Credit Suisse has warned that the Swiss economy is set to stagnate into 2004, adding that the initial spark of recovery must come from foreign demand.This content was published on October 16, 2003 - 18:02
Economic researchers at Switzerland’s second-largest bank said on Thursday that the forces of economic recovery appeared to be “slumbering”.
Credit Suisse forecast that Switzerland’s economy would grow by a modest one per cent in 2004, after a 0.4 per cent decline this year.
The growth forecast is more conservative that recent predictions by the Basel Economics research group (1.3 per cent) and Switzerland’s largest bank, UBS (1.9 per cent).
“The Swiss economy is now in stagnation. In the first half of the year there was a recession,” chief economist Alois Bischofberger told swissinfo.
“I expect this stagnation to continue into the beginning of 2004 and then the economy should recover,” he added.
Bischofberger said that private consumption, which accounts for 60 per cent of gross domestic product (GDP), made a positive contribution to growth in the first six months of 2003. But this could not be viewed as a real driving force any more.

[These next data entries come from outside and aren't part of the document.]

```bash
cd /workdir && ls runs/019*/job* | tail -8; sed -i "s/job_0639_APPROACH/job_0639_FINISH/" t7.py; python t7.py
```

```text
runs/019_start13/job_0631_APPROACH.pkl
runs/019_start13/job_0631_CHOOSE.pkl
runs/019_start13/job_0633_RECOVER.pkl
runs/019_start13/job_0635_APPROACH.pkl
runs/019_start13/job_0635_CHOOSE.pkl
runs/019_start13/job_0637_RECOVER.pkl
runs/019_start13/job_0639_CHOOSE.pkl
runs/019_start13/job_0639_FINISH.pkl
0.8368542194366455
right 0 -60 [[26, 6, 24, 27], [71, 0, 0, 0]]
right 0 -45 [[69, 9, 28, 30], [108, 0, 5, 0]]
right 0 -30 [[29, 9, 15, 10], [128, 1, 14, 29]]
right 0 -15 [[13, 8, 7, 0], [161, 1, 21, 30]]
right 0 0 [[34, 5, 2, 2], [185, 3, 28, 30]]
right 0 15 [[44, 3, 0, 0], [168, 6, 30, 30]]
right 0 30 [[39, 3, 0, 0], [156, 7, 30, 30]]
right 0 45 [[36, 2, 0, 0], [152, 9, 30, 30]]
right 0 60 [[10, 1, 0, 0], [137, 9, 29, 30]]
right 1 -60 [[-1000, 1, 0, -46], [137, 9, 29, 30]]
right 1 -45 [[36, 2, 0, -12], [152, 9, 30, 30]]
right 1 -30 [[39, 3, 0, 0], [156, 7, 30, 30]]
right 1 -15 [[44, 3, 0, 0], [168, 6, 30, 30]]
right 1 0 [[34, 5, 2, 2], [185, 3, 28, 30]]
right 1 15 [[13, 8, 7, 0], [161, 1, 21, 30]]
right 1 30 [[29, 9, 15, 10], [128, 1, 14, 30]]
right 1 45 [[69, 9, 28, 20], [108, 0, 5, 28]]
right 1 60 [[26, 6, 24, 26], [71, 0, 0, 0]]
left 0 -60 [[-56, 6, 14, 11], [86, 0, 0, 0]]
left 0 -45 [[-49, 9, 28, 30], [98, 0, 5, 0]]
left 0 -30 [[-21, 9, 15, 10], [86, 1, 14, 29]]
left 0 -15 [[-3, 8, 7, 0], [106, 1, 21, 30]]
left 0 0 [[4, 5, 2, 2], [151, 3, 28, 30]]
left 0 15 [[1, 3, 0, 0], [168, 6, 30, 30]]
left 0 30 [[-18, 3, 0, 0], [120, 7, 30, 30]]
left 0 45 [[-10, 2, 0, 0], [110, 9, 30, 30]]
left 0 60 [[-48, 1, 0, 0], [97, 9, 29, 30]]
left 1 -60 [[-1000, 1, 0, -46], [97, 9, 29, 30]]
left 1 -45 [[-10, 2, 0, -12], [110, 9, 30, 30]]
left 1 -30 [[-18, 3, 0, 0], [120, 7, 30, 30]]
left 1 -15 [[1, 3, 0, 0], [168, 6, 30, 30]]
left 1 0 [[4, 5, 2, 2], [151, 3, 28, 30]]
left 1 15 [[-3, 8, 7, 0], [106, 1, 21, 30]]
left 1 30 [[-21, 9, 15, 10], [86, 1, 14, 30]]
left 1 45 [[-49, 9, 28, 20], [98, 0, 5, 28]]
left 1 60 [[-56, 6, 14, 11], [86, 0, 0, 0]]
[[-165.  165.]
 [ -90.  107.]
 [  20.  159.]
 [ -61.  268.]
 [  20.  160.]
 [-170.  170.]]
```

“We are dependent on exports, on foreign demand, and I expect that demand to accelerate not only because of an acceleration in the United States and some Asian countries, but also due to some improvement in the European economic picture,” he commented.
Private consumption is expected to grow by 0.5 per cent this year and next - about half the long-term potential rate.
“Of course it would be better if private consumption grew more rapidly," commented Bischofberger.
"But given relatively low nominal wage increases of an average one per cent, an inflation rate of around 0.7 per cent, and with an increase in healthcare and insurance costs, the increase in disposable income will be very moderate."
Credit Suisse said it was therefore not surprising that the Swiss were rather sceptical about job and income security.
Added to this were fears over the long-term viability of Switzerland’s welfare system.
The bank said that while public debate on this issue might be necessary, it was quite possible that it would unsettle households and prompt a greater tendency to save.
The bank said that when the recovery came, export-orientated industries would benefit the most.
These include the chemicals and pharmaceuticals industries, plastics and metals, papermaking, watchmaking, the manufacture of precision instruments, and medical and optical equipment.
The engineering industry is expected to follow the pack after a short delay.
“I think the main reason [for the one per cent forecast) is our relatively moderate outlook for the global economy... There are huge imbalances in the world economy - not least in the US - that will have to be corrected,” said Bischofberger.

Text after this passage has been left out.